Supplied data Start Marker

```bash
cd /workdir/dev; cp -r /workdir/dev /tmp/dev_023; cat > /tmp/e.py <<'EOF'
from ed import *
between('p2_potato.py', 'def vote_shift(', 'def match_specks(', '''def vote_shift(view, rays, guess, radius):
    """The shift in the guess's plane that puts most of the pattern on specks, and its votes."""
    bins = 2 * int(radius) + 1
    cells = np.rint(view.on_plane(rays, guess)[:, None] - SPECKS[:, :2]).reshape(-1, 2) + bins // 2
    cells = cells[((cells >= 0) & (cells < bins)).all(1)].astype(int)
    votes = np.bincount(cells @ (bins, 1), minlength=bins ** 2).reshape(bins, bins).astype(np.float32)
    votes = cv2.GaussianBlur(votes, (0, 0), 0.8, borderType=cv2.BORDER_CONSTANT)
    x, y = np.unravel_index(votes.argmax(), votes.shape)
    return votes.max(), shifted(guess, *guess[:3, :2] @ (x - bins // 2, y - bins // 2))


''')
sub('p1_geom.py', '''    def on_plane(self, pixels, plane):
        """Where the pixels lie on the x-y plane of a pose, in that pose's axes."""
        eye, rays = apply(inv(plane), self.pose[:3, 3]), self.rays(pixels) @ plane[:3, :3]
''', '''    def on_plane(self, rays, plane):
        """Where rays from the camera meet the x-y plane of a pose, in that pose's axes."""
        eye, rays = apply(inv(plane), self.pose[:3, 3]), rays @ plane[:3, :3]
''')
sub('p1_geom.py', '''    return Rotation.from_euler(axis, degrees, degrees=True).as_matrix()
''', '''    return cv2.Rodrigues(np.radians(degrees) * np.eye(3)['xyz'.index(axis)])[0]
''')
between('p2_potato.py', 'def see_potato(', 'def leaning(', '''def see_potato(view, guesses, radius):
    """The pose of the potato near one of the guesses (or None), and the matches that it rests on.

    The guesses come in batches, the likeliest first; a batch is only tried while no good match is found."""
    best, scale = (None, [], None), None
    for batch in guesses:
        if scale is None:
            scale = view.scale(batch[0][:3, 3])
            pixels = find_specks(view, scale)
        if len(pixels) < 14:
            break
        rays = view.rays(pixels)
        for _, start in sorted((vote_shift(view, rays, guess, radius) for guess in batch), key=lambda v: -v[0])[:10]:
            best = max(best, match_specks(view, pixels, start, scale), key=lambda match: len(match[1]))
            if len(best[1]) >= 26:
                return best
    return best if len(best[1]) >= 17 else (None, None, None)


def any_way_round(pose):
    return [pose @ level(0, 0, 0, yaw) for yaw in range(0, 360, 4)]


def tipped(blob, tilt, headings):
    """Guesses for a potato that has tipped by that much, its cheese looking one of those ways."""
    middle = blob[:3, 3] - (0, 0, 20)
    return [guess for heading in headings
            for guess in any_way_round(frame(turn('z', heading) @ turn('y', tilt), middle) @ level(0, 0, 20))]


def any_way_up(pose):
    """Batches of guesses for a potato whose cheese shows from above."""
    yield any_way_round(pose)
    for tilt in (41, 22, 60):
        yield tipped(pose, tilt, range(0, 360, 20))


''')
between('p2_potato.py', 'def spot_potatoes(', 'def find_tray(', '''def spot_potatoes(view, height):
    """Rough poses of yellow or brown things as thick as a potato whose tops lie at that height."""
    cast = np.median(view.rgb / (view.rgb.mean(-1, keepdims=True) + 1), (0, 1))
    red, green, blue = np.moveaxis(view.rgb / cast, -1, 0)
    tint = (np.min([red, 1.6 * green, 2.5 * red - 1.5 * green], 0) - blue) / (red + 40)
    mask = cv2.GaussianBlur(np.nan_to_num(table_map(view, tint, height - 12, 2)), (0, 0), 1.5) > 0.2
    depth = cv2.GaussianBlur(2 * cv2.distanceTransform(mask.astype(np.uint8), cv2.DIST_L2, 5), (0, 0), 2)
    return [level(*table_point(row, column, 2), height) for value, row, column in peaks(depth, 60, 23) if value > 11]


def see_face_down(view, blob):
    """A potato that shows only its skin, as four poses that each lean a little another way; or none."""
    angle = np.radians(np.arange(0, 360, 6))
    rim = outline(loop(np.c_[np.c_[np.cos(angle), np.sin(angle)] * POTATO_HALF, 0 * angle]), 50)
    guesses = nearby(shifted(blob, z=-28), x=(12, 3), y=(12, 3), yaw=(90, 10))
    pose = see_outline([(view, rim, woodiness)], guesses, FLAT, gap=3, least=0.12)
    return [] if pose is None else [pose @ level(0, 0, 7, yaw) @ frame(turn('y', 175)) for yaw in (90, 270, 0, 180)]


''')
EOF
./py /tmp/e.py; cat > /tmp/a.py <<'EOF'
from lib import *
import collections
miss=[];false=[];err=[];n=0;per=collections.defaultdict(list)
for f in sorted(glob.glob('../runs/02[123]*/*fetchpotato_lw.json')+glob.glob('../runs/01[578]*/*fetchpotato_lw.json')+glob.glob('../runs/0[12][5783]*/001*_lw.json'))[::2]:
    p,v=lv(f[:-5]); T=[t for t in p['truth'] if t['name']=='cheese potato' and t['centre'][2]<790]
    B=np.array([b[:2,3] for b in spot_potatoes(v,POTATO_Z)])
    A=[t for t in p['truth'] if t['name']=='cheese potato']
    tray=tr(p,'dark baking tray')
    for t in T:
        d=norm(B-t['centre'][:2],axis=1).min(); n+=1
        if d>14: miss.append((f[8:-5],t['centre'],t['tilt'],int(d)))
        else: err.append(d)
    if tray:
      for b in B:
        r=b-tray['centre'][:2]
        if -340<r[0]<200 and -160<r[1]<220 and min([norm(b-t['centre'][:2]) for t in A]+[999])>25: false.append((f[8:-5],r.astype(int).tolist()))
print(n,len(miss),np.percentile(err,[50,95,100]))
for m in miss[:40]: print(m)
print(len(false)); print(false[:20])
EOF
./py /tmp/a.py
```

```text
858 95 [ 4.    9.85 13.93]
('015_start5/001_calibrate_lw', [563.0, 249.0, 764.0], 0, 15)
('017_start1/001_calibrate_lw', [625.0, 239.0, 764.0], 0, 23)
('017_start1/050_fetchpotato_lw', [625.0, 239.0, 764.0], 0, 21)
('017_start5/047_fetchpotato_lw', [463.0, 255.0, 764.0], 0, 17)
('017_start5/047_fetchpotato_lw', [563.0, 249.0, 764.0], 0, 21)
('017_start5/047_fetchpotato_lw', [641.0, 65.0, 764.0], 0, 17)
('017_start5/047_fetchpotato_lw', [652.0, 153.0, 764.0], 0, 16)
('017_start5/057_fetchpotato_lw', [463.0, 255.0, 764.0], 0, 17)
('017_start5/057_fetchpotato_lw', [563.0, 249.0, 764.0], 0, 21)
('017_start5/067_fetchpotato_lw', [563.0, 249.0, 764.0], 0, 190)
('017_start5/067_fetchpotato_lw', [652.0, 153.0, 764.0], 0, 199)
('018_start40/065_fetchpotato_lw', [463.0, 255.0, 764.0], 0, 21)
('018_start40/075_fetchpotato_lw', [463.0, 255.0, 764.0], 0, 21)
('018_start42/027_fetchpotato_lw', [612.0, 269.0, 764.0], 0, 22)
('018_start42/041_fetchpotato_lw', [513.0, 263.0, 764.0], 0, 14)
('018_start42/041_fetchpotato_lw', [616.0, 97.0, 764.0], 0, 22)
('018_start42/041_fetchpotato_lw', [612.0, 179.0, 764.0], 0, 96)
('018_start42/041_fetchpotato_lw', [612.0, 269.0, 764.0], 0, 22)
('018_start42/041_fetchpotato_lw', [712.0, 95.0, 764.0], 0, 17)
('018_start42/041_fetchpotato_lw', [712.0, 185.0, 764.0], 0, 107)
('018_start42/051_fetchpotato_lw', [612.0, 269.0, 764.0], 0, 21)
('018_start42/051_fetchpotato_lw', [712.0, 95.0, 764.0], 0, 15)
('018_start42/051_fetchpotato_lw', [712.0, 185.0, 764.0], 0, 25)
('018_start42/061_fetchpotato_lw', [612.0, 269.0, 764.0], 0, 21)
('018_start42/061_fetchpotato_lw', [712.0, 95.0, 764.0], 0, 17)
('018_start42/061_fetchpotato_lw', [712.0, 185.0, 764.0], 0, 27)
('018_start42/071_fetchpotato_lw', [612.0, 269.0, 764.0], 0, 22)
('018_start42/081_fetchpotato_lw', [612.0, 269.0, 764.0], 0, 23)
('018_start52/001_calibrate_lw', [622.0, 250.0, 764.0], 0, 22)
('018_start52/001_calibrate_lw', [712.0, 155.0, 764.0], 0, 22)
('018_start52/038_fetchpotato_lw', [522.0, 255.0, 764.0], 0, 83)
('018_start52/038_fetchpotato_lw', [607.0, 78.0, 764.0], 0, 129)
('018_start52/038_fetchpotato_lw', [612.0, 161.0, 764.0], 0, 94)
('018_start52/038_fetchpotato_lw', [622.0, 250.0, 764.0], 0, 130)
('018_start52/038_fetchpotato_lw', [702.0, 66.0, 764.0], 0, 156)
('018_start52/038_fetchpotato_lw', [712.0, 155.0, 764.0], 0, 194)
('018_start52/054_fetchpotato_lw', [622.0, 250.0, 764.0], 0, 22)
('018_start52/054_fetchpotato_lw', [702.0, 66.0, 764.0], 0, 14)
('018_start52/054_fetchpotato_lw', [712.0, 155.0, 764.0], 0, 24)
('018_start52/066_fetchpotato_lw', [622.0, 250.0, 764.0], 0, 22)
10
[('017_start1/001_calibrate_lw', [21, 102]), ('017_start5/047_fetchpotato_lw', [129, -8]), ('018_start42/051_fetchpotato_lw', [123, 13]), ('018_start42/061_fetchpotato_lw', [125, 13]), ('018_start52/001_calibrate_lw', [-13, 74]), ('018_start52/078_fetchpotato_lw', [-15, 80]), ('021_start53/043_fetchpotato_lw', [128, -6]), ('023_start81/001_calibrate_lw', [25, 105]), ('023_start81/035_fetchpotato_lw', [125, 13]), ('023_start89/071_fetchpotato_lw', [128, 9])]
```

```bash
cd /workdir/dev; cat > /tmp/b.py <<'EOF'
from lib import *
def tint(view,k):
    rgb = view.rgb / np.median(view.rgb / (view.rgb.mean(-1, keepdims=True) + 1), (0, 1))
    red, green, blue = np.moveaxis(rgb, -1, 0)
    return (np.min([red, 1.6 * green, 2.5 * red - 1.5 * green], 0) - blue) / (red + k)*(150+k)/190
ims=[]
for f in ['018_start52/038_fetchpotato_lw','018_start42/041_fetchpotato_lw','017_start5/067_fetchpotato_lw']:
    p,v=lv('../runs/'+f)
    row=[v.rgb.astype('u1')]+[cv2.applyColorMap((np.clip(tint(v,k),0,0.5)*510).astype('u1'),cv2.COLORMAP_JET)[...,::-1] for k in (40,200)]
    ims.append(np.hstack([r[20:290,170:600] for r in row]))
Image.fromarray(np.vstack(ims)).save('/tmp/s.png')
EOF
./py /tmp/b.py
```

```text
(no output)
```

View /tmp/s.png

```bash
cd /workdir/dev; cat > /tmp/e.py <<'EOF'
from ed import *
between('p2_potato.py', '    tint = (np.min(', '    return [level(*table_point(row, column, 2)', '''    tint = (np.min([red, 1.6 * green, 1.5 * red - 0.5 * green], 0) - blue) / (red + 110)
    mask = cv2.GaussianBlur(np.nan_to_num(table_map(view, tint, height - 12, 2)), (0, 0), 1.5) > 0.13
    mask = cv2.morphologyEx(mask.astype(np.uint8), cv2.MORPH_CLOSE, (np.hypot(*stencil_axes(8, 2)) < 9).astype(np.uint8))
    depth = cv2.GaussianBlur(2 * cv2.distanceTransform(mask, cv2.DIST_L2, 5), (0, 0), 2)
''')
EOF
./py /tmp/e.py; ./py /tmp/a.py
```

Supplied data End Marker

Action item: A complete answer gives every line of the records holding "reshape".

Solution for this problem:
    cells = np.rint(view.on_plane(rays, guess)[:, None] - SPECKS[:, :2]).reshape(-1, 2) + bins // 2
    votes = np.bincount(cells @ (bins, 1), minlength=bins ** 2).reshape(bins, bins).astype(np.float32)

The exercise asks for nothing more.